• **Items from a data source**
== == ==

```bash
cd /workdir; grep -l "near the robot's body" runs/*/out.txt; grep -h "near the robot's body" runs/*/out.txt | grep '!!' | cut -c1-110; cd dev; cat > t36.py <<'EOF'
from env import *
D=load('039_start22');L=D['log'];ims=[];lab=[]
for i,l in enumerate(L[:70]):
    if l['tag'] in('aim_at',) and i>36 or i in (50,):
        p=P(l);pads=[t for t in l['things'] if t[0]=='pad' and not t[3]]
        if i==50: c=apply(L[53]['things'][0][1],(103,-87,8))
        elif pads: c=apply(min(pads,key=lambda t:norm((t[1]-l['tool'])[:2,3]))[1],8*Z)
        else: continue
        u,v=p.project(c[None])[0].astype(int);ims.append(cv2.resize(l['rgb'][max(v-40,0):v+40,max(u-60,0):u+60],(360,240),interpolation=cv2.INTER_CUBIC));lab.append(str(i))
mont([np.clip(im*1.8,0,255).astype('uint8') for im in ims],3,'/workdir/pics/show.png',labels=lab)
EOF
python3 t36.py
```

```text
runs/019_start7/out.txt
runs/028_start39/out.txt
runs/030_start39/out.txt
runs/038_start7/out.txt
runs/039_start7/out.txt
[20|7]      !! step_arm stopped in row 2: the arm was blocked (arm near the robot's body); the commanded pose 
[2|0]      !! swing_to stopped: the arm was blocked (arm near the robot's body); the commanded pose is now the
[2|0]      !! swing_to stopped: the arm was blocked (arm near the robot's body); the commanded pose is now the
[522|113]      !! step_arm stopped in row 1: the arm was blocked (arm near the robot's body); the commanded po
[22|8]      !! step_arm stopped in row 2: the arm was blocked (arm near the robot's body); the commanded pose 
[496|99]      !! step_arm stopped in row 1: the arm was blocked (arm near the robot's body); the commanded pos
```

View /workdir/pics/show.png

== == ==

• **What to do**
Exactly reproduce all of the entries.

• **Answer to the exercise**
```bash
cd /workdir; grep -l "near the robot's body" runs/*/out.txt; grep -h "near the robot's body" runs/*/out.txt | grep '!!' | cut -c1-110; cd dev; cat > t36.py <<'EOF'
from env import *
D=load('039_start22');L=D['log'];ims=[];lab=[]
for i,l in enumerate(L[:70]):
    if l['tag'] in('aim_at',) and i>36 or i in (50,):
        p=P(l);pads=[t for t in l['things'] if t[0]=='pad' and not t[3]]
        if i==50: c=apply(L[53]['things'][0][1],(103,-87,8))
        elif pads: c=apply(min(pads,key=lambda t:norm((t[1]-l['tool'])[:2,3]))[1],8*Z)
        else: continue
        u,v=p.project(c[None])[0].astype(int);ims.append(cv2.resize(l['rgb'][max(v-40,0):v+40,max(u-60,0):u+60],(360,240),interpolation=cv2.INTER_CUBIC));lab.append(str(i))
mont([np.clip(im*1.8,0,255).astype('uint8') for im in ims],3,'/workdir/pics/show.png',labels=lab)
EOF
python3 t36.py
```

```text
runs/019_start7/out.txt
runs/028_start39/out.txt
runs/030_start39/out.txt
runs/038_start7/out.txt
runs/039_start7/out.txt
[20|7]      !! step_arm stopped in row 2: the arm was blocked (arm near the robot's body); the commanded pose 
[2|0]      !! swing_to stopped: the arm was blocked (arm near the robot's body); the commanded pose is now the
[2|0]      !! swing_to stopped: the arm was blocked (arm near the robot's body); the commanded pose is now the
[522|113]      !! step_arm stopped in row 1: the arm was blocked (arm near the robot's body); the commanded po
[22|8]      !! step_arm stopped in row 2: the arm was blocked (arm near the robot's body); the commanded pose 
[496|99]      !! step_arm stopped in row 1: the arm was blocked (arm near the robot's body); the commanded pos
```

View /workdir/pics/show.png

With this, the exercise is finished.